Gli anni belli
- Autore: Marco Proietti Mancini
- Anno di pubblicazione: 2013
Una storia d’amore a Roma tra le due guerre
Il prossimo 21 marzo 2013 sarà pubblicato presso la casa editrice romana Edizioni della Sera l’ultimo romanzo di Marco Proietti Mancini, scrittore abile nel saper ritrarre con poche ed efficaci frasi un’emozione, una situazione e rendere la storia vivida, indimenticabile.
Partendo dai ricordi di famiglia e da quel retaggio che ciascuno di noi porta con sé, l’autore racconta gli anni belli di Benedetto (Bebbè) ed Elena (Elenù) Properzi, una storia d’amore a Roma tra le due guerre (come recita il sottotitolo del libro) in una città molto ben descritta che ricorda i dipinti di Mario Mafai.

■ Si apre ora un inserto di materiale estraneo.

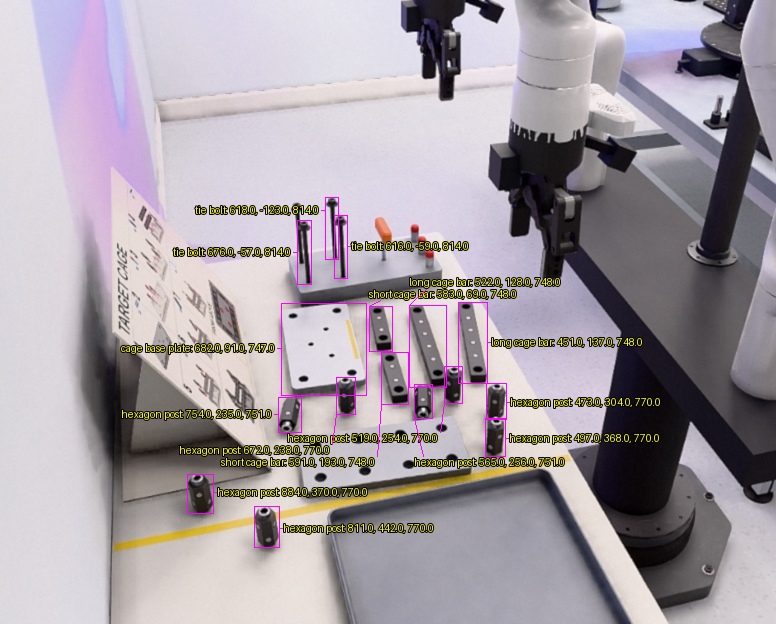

“Gli anni belli sono quelli in cui le speranze danno la forza per superare le paure. Quelli in cui si ha dentro una energia che permette di reagire, di costruire, di vivere felici anche in mezzo a difficoltà enormi.”
ci confida Marco.
Se in “Roma per sempre” Proietti Mancini aveva condotto il lettore alla scoperta di una città e di un popolo dalle molte sfaccettature, qui lo scrittore testimonia la forza di volontà e la tenacia di un giovane, giacché “non esiste uomo che non lasci orme camminando sulla sabbia”. Benedetto inizia a lasciare quelle orme durante una notte senza luna, buia e serena della primavera romana del 1933, mentre guarda il cielo e si gode questo tappeto di stelle dal ballatoio che corre in alto, sospeso sul cortile del palazzo di via dei Marsi nel quartiere di San Lorenzo, dove non vive nessun borghese, tutti quelli che vi abitano sono proletari.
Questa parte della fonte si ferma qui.